従来のペルチェ素子の概略構成を示す断面図である。 本発明の第1実施形態に係るDNA増幅装置の概略構成を示す上面図である。 図2のDNA増幅装置の温度素子の金属製ウェルの概略構成を示す斜視図である。 装着部に直接装着される対象物の一例であるプラスチックチューブの概略構成を示す側面図である。 図2のDNA増幅装置の温度素子の金属製ウェルの概略構成を示す斜視図である。 本発明に係る厚み寸法が薄い金属製ウェルを有する温度素子を備えるDNA増幅装置を用いてPCR法の試験を行った場合における、DNA検体(反応溶液)の温度の時系列変化を示す図である。 従来の厚み寸法が厚い金属製ウェルを有する温度素子を備えるDNA増幅装置を用いてPCR法の試験を行った場合における、DNA検体(反応溶液)の温度の時系列変化を示す図である。 本発明に係る厚み寸法が薄い金属製ウェルを有する温度素子を備えるDNA増幅装置を用いてPCR法の試験を25サイクル行った場合における、DNA検体(反応溶液)の温度の時系列変化を示す図である。 同一条件によるPCR法の試験を、従来の金属製ウェルを有する温度素子を備える従来のDNA増幅装置を用いて行った場合と、本発明に係る金属製ウェルを有する温度素子を備えるDNA増幅装置を用いて行った場合との比較を示す図である。 第2実施形態に係るDNA増幅装置の概略構成を示す斜視図である。 第3実施形態に係るDNA増幅装置の概略構成を示す斜視図である。
以下、本発明の一実施形態を図面に基づいて説明する。
[第1実施形態]
図2は、本発明の第1実施形態に係るDNA増幅装置51の概略構成を示す上面図である。
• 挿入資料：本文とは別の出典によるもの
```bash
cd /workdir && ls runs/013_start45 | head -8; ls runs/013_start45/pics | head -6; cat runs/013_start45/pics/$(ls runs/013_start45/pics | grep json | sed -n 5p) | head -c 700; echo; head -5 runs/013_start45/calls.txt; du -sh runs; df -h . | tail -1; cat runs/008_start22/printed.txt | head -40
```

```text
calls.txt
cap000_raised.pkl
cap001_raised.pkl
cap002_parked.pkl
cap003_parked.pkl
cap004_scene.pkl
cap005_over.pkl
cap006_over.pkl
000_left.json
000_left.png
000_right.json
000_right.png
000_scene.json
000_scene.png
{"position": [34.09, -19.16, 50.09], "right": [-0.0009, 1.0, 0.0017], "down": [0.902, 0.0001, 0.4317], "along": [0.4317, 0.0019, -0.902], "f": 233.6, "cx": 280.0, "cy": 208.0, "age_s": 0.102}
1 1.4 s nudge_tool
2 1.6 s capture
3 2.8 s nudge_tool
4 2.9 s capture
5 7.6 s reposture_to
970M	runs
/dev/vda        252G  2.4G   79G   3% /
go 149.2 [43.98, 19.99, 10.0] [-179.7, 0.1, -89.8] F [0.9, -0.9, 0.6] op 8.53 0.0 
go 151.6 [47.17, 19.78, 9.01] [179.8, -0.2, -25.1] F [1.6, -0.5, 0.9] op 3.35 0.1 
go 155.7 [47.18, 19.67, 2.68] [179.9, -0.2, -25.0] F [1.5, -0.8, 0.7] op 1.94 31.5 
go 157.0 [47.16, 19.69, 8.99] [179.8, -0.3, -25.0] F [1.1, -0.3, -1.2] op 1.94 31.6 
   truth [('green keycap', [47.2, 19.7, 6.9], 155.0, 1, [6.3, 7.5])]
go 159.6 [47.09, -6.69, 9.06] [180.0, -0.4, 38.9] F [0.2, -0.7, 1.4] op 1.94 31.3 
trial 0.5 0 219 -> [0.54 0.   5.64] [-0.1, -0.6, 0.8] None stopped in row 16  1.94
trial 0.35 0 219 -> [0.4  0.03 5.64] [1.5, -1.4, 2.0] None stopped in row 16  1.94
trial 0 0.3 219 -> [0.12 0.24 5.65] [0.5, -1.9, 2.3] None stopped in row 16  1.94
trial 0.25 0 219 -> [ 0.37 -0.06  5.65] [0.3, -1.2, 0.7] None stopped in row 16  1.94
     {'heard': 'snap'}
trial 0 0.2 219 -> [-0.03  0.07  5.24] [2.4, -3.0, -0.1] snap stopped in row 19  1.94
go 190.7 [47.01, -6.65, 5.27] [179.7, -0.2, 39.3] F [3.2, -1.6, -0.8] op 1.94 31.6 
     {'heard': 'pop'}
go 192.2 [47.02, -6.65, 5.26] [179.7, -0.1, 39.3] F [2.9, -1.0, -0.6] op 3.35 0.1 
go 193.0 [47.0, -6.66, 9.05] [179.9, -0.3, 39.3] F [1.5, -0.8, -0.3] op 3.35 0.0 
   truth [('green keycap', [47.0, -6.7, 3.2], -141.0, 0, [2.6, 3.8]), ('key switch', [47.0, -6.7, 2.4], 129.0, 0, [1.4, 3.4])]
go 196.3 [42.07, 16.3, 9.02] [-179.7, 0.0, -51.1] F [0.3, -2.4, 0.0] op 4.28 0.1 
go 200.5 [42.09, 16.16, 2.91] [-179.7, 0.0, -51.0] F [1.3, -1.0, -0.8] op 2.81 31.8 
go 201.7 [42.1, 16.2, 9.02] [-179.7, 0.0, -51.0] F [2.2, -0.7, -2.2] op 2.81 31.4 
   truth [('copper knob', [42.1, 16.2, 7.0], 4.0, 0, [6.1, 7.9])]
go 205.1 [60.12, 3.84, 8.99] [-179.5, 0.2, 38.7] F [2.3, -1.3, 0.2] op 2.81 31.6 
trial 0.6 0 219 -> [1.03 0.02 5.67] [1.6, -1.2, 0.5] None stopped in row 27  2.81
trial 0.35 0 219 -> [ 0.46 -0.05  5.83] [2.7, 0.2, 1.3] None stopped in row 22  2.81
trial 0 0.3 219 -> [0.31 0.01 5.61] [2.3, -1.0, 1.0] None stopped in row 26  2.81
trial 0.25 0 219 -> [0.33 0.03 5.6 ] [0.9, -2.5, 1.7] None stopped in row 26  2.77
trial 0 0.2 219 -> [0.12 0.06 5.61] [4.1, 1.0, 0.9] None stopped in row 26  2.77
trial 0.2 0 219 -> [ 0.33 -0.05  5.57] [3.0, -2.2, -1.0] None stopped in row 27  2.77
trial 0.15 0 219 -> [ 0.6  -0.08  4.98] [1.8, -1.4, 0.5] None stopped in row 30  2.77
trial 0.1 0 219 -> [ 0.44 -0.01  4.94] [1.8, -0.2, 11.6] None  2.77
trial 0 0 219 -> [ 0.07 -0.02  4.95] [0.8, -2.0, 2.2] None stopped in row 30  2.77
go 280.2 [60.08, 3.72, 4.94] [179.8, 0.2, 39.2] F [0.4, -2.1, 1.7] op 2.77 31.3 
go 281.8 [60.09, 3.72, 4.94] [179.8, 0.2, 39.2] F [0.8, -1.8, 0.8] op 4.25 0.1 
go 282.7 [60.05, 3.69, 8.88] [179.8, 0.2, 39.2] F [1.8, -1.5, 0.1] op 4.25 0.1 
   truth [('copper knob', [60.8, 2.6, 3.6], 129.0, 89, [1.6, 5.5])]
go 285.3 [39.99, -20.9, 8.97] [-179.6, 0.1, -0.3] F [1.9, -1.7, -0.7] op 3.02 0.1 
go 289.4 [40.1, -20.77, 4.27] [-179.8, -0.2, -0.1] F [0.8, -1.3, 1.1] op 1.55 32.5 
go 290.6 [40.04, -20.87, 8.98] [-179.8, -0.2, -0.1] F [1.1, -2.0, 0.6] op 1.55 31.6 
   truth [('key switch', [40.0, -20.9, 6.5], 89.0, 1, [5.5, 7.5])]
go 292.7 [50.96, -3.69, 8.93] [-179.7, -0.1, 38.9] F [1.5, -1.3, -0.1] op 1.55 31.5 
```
DNA増幅装置51は、温度素子61と、温度制御部62と、水冷部63とを備える。温度素子61は、ペルチェ効果により対象物を冷却又は加熱すべく、金属製ウェル71と、p型半導体72P及びn型半導体72Nの組と、電極兼放熱板73P,73Nと、水管74P,74Nとを備える。
図2に示すように、電極兼放熱板73Pには水管74Pが、電極兼放熱板73Nには水管74Nが、それぞれ接続されている。水冷部63は、水管74P,74Nの各々に水を流すことで、電極兼放熱板73P,73Nの各々を冷却して一定温度に保つ。即ち、電極兼放熱板73P,73Nは、図1の従来のペルチェ素子1の放熱板21Bと同様の機能(以下、「放熱板機能」と称する)を有している。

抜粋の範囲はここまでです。